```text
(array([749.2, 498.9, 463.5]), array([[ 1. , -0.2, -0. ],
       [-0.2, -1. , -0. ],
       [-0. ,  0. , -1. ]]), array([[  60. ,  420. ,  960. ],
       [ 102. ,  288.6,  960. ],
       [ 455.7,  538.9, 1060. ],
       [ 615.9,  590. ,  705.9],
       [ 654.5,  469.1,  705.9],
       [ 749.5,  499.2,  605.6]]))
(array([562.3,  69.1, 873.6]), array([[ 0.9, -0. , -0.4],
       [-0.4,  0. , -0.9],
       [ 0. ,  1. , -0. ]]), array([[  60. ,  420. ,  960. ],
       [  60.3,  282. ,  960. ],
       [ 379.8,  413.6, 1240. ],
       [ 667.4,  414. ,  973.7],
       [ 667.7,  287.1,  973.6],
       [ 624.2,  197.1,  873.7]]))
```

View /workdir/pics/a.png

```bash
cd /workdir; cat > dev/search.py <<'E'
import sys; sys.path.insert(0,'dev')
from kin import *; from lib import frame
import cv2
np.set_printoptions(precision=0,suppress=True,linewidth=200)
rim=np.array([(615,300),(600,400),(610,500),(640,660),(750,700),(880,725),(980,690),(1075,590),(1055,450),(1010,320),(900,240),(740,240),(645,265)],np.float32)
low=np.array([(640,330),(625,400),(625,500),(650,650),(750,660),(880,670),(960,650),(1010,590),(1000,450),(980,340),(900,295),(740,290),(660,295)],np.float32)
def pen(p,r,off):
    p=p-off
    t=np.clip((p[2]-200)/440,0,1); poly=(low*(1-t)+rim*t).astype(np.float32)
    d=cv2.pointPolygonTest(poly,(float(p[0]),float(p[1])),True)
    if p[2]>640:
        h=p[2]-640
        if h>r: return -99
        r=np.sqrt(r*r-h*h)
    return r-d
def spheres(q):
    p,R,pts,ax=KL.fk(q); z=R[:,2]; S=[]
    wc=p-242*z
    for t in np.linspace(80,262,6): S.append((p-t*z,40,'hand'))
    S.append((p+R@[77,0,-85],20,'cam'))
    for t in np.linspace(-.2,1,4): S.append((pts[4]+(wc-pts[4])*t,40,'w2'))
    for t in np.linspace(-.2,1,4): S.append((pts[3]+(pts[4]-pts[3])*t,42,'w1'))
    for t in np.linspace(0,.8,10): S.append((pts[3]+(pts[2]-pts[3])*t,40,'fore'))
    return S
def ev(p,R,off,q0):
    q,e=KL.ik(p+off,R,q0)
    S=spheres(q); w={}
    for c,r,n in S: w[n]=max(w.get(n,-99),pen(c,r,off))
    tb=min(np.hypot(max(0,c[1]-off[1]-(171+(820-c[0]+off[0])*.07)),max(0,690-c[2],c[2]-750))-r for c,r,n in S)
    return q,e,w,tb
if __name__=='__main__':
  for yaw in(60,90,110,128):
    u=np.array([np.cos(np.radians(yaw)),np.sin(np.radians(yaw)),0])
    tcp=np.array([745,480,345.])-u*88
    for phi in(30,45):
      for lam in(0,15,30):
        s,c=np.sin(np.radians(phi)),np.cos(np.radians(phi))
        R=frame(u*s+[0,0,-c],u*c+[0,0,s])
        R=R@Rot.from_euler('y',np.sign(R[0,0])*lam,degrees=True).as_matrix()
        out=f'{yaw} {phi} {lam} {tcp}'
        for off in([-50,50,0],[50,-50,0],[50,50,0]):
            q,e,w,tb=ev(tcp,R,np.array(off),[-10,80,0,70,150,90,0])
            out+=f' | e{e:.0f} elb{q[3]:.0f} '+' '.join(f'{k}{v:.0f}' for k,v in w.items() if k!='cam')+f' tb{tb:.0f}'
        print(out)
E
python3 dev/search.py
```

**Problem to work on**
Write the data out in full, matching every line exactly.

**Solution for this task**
```text
(array([749.2, 498.9, 463.5]), array([[ 1. , -0.2, -0. ],
       [-0.2, -1. , -0. ],
       [-0. ,  0. , -1. ]]), array([[  60. ,  420. ,  960. ],
       [ 102. ,  288.6,  960. ],
       [ 455.7,  538.9, 1060. ],
       [ 615.9,  590. ,  705.9],
       [ 654.5,  469.1,  705.9],
       [ 749.5,  499.2,  605.6]]))
(array([562.3,  69.1, 873.6]), array([[ 0.9, -0. , -0.4],
       [-0.4,  0. , -0.9],
       [ 0. ,  1. , -0. ]]), array([[  60. ,  420. ,  960. ],
       [  60.3,  282. ,  960. ],
       [ 379.8,  413.6, 1240. ],
       [ 667.4,  414. ,  973.7],
       [ 667.7,  287.1,  973.6],
       [ 624.2,  197.1,  873.7]]))
```

View /workdir/pics/a.png

```bash
cd /workdir; cat > dev/search.py <<'E'
import sys; sys.path.insert(0,'dev')
from kin import *; from lib import frame
import cv2
np.set_printoptions(precision=0,suppress=True,linewidth=200)
rim=np.array([(615,300),(600,400),(610,500),(640,660),(750,700),(880,725),(980,690),(1075,590),(1055,450),(1010,320),(900,240),(740,240),(645,265)],np.float32)
low=np.array([(640,330),(625,400),(625,500),(650,650),(750,660),(880,670),(960,650),(1010,590),(1000,450),(980,340),(900,295),(740,290),(660,295)],np.float32)
def pen(p,r,off):
    p=p-off
    t=np.clip((p[2]-200)/440,0,1); poly=(low*(1-t)+rim*t).astype(np.float32)
    d=cv2.pointPolygonTest(poly,(float(p[0]),float(p[1])),True)
    if p[2]>640:
        h=p[2]-640
        if h>r: return -99
        r=np.sqrt(r*r-h*h)
    return r-d
def spheres(q):
    p,R,pts,ax=KL.fk(q); z=R[:,2]; S=[]
    wc=p-242*z
    for t in np.linspace(80,262,6): S.append((p-t*z,40,'hand'))
    S.append((p+R@[77,0,-85],20,'cam'))
    for t in np.linspace(-.2,1,4): S.append((pts[4]+(wc-pts[4])*t,40,'w2'))
    for t in np.linspace(-.2,1,4): S.append((pts[3]+(pts[4]-pts[3])*t,42,'w1'))
    for t in np.linspace(0,.8,10): S.append((pts[3]+(pts[2]-pts[3])*t,40,'fore'))
    return S
def ev(p,R,off,q0):
    q,e=KL.ik(p+off,R,q0)
    S=spheres(q); w={}
    for c,r,n in S: w[n]=max(w.get(n,-99),pen(c,r,off))
    tb=min(np.hypot(max(0,c[1]-off[1]-(171+(820-c[0]+off[0])*.07)),max(0,690-c[2],c[2]-750))-r for c,r,n in S)
    return q,e,w,tb
if __name__=='__main__':
  for yaw in(60,90,110,128):
    u=np.array([np.cos(np.radians(yaw)),np.sin(np.radians(yaw)),0])
    tcp=np.array([745,480,345.])-u*88
    for phi in(30,45):
      for lam in(0,15,30):
        s,c=np.sin(np.radians(phi)),np.cos(np.radians(phi))
        R=frame(u*s+[0,0,-c],u*c+[0,0,s])
        R=R@Rot.from_euler('y',np.sign(R[0,0])*lam,degrees=True).as_matrix()
        out=f'{yaw} {phi} {lam} {tcp}'
        for off in([-50,50,0],[50,-50,0],[50,50,0]):
            q,e,w,tb=ev(tcp,R,np.array(off),[-10,80,0,70,150,90,0])
            out+=f' | e{e:.0f} elb{q[3]:.0f} '+' '.join(f'{k}{v:.0f}' for k,v in w.items() if k!='cam')+f' tb{tb:.0f}'
        print(out)
E
python3 dev/search.py
```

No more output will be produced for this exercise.